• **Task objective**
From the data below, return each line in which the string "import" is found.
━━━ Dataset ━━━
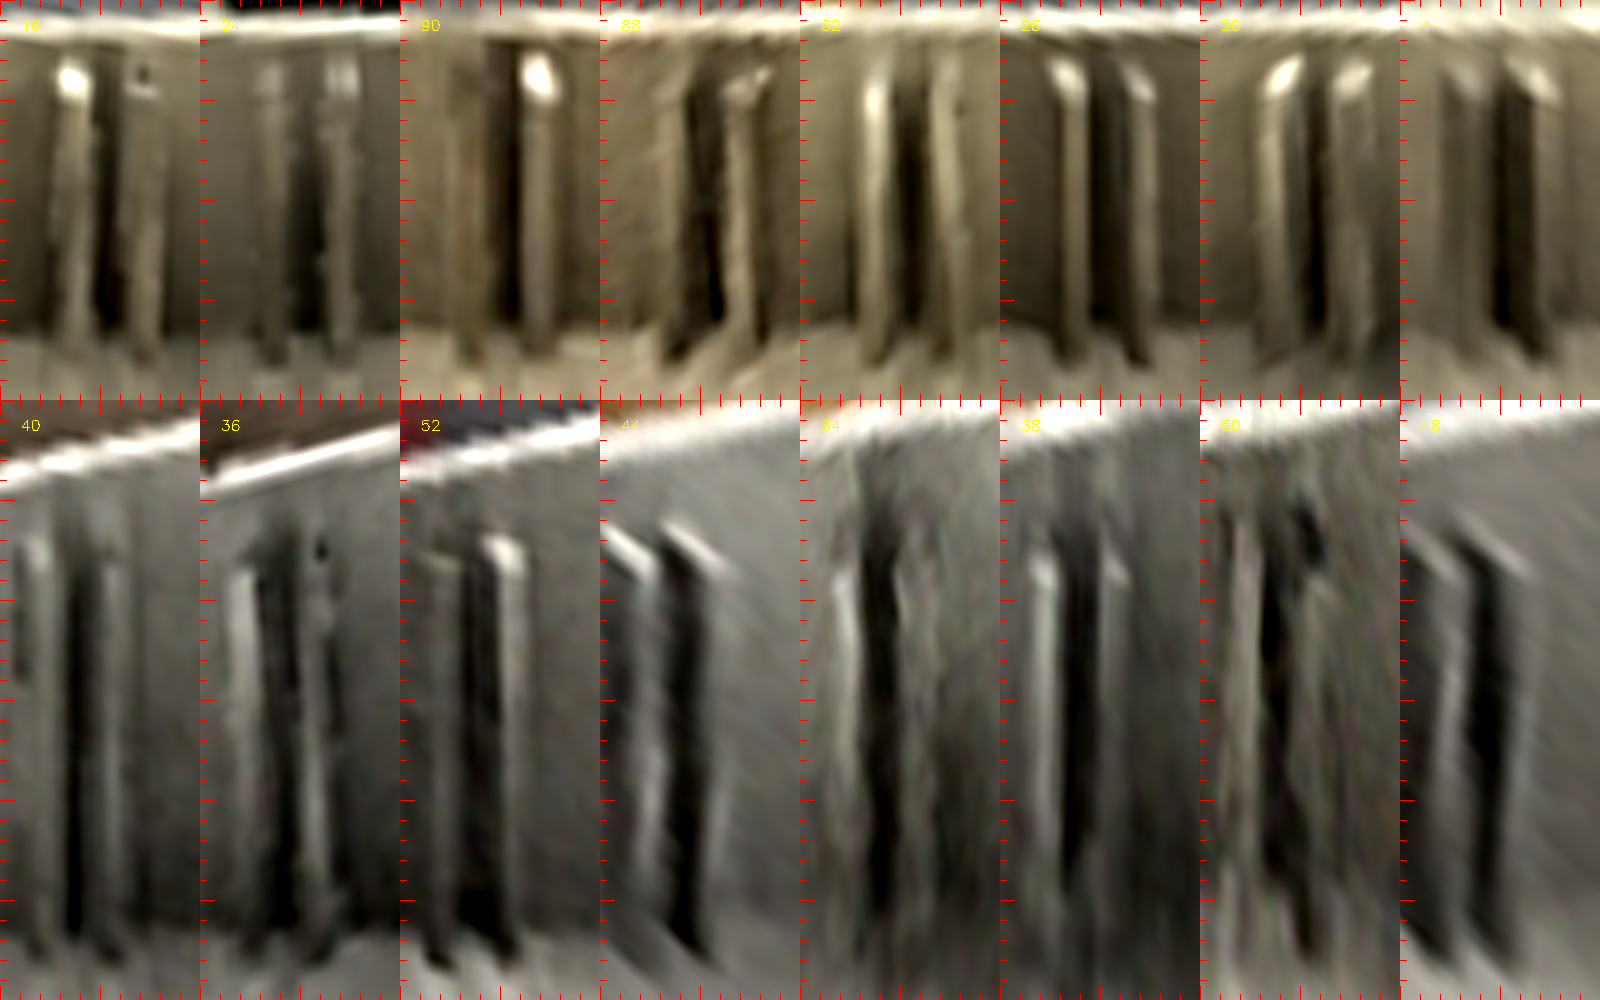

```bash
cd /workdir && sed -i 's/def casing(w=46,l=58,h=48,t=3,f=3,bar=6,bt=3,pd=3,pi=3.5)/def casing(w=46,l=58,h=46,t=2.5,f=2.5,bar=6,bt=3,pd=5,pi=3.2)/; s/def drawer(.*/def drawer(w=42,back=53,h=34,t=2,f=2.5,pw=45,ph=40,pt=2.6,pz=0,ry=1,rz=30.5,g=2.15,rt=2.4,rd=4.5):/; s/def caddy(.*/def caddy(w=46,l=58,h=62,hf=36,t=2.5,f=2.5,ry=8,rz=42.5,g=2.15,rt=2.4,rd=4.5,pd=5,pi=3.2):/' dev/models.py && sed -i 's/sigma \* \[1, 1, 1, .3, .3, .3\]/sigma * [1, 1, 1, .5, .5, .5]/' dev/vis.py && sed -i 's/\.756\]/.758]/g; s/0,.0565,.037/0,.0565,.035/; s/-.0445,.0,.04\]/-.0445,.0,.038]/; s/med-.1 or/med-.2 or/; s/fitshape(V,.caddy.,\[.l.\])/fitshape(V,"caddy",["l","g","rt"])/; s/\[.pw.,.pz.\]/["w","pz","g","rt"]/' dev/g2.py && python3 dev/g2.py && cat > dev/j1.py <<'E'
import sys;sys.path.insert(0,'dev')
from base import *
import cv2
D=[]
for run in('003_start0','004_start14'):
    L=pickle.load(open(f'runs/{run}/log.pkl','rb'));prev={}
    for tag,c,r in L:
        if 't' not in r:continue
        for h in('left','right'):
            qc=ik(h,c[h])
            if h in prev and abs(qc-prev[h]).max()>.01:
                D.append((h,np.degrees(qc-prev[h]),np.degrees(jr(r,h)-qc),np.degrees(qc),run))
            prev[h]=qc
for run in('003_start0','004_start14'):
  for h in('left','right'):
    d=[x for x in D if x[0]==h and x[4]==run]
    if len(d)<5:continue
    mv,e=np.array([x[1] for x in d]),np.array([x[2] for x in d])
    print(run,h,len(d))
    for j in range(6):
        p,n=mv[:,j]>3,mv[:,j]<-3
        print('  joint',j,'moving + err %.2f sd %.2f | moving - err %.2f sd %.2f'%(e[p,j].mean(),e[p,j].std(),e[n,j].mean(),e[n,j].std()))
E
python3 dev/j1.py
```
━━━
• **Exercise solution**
import sys;sys.path.insert(0,'dev')
from base import *
import cv2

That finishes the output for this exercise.